Sabtu, 05 September 2015

Tugas Bahasa Indonesia "Banun"

Meski kini sudah zaman gas elpiji, Banun masih mengasapi dapur dengan daun kelapa kering dan kayu bakar, hingga ia masih menyandang julukan si Banun Kikir. Kemudian, Rimah akan membelikan kompor gas dan bertanya kepada Banun.
Rimah  : Mak, bagaimana saya belikan kompor gas?
Banun  : Huk-huk..Tidak usah, Nak. Sebaiknya uangnya untuk keperluanmu saja.
Rimah  : Tidak apa-apa. Tapi, asap dari pembakaran itu membuat batuk-batuk, Mak. Bagaimana   
               kalau Emak sakit ?
Banun  : Tak usah lah, Nak. Jika nasi tak terasa sebagai nasi bila dimasak dengan elpiji.
Rimah  : Baiklah, Mak.
Banun menolak tawaran Rimah yang hendak membelikannya kompor gas. Rimah sudah hidup berkecukupan bersama suaminya yang bekerja sebagai guru di ibu kota kabupaten. Begitu pula dengan Nami dan dua anak Banun yang lain. Sejak menikah, mereka tinggal di rumah masing-masing. Setiap Jumat, Banun datang berkunjung, menjenguk cucu, secara bergiliran. Terakhir, Banun bekunjung ke rumah Rimah.
Rimah  : Mak, sudah datang ya? Duduk dulu ,Mak.
Banun  : Ya,terima kasih.
Rimah  : Bagaimana Mak kabar Nami?
Banun  : Baik. Nami dengan suaminya baru diangkat jadi PNS.
Rimah  : Wah, bagus itu. Tapi apa Emak sering diolok-olok julukan buruk itu ?
Banun  : Iya, sering.
Rimah  : Kalau Mak menerima pinangan Rustam, tentu julukan buruk itu tak pernah ada,
Banun  : Biarlah mereka mengolok-olok Mak.
Rimah  : Masa itu kenapa Mak mengatakan bahwa aku sudah punya calon suami, padahal belum,    bukan? Bukankah calon menantu Mak calon insinyur?
Banun  : Tak usah kau ungkit-ungkit lagi cerita lama. Mungkin Rustam bukan jodohmu!
Rimah : Tapi seandainya kami berjodoh, Mak tak akan dinamai Banun Kikir!
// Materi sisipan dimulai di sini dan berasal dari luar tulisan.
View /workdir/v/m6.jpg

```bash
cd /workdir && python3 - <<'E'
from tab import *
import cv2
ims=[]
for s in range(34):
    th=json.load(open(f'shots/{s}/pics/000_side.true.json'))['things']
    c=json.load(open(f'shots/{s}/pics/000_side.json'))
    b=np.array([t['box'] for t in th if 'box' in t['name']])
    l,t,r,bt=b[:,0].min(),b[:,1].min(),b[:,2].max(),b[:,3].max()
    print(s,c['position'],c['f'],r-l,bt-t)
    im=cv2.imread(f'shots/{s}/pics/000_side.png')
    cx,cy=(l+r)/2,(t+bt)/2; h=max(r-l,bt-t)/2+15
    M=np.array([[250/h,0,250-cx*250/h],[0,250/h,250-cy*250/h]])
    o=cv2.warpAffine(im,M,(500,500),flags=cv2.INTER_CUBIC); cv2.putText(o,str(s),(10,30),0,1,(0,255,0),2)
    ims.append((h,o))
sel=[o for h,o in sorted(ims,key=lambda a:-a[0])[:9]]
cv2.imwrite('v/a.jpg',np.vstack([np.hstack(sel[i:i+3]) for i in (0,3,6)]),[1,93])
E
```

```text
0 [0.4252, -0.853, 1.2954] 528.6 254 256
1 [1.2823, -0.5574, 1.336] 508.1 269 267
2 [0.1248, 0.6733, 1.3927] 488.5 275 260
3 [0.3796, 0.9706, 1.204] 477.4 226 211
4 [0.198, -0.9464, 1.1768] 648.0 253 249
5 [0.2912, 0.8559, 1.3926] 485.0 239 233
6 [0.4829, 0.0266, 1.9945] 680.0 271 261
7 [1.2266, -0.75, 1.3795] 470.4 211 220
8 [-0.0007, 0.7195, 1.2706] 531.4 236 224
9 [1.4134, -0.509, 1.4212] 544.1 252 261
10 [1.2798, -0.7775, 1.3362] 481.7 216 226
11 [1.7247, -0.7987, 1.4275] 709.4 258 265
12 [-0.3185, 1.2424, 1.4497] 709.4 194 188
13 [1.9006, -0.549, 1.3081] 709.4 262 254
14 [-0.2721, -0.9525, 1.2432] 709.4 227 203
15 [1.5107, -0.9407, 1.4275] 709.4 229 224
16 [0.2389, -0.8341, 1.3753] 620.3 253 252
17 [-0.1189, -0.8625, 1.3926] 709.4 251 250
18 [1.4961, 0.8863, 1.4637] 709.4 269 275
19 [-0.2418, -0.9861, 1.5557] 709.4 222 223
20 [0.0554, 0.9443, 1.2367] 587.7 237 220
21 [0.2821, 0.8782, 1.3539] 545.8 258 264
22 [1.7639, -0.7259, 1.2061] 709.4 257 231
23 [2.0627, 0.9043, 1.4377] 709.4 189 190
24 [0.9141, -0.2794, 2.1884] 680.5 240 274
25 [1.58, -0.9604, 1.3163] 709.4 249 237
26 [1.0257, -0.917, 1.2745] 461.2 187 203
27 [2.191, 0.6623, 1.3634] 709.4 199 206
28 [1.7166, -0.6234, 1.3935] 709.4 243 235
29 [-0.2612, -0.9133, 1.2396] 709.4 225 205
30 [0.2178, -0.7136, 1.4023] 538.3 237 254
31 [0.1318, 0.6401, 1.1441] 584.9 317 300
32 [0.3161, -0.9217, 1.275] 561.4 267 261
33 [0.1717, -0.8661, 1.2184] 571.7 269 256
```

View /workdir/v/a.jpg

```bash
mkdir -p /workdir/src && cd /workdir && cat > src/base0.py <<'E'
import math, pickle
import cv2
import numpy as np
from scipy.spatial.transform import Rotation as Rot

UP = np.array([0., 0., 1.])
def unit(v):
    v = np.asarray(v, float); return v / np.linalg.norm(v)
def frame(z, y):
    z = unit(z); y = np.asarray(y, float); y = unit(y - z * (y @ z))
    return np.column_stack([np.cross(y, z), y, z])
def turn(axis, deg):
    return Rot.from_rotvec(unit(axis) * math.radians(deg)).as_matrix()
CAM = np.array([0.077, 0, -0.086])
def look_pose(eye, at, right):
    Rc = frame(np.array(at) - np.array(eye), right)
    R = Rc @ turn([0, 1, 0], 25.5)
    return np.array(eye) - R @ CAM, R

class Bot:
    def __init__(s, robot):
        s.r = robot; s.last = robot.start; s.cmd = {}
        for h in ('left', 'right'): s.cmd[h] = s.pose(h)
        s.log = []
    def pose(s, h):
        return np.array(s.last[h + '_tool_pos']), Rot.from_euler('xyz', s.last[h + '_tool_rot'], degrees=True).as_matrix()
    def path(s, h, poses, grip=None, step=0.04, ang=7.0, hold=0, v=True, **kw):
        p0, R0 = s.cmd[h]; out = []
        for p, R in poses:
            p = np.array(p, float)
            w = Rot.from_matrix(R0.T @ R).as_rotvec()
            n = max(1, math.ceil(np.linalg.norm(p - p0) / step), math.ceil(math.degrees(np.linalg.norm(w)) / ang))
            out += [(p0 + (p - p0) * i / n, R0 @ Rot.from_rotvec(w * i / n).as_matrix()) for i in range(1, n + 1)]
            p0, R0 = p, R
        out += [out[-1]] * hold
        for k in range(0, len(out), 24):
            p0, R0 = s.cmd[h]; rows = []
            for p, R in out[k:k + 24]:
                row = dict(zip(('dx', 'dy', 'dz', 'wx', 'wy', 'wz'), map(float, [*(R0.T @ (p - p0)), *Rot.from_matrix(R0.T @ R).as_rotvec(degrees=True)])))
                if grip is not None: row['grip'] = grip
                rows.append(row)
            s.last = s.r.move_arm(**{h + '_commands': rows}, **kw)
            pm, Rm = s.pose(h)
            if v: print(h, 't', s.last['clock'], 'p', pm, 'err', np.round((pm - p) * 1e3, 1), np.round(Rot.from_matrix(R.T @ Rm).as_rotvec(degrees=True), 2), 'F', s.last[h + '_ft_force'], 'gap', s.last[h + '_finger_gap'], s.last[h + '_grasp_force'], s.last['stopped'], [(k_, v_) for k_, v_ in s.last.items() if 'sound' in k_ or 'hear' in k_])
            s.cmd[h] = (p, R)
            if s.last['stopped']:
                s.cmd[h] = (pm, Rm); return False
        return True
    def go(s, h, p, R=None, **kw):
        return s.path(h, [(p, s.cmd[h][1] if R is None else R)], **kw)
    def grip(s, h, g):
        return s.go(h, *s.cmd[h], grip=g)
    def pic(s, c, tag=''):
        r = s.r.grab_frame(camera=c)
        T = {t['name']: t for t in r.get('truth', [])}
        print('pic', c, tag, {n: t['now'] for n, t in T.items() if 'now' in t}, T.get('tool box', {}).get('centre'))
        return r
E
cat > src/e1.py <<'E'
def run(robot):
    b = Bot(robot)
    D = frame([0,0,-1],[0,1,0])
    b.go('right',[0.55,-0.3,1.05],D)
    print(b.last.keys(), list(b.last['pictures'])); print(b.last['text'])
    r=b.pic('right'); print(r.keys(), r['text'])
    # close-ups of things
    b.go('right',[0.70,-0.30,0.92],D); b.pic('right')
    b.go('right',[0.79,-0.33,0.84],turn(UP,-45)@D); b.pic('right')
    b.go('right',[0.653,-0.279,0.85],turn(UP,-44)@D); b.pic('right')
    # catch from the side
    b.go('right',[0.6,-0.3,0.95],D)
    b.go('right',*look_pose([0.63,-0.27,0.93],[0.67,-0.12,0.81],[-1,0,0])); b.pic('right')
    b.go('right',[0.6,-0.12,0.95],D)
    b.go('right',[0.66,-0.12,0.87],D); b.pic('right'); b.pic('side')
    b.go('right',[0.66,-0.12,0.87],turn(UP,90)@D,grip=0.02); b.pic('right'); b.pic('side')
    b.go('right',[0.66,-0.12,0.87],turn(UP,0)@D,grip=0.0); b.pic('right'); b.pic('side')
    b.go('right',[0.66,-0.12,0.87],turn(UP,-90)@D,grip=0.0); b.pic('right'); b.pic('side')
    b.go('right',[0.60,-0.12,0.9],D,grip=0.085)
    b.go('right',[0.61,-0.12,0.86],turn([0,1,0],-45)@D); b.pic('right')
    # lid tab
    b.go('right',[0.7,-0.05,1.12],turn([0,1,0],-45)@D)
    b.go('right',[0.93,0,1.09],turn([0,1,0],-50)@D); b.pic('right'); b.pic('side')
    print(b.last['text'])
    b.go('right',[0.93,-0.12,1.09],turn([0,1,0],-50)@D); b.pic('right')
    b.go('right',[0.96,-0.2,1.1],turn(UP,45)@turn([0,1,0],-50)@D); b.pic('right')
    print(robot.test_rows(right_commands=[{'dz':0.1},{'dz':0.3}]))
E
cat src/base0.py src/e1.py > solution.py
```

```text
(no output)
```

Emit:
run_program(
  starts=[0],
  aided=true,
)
Sesaat Banun diam. Tanya-tanya nyinyir Rimah mengingatkan ia pada Palar yang begitu bangga punya anak bertitel insinyur pertanian, yang katanya dapat melipatgandakan hasil panen dengan mengajarkan teori-teori pertanian. Tapi, bagaimana mungkin Rustam akan memberi contoh cara bertani modern, sementara sawahnya sudah ludes terjual? Kalau memang benar Palar orang tani yang sesungguhnya, ia tidak akan gampang menjual lahan sawah, meski untuk mencetak insinyur pertanian yang dibanggakannya itu. Apalah guna insinyur pertanian bila tidak mengamalkan laku orang tani? Banun menolak pinangan itu bukan karena Palar sedang terbelit hutang, tidak pula karena ia sudah jadi tuan tanah, tapi karena perangai buruk Palar yang dianggapnya sebagai penghinaan pada jalan hidup orang tani.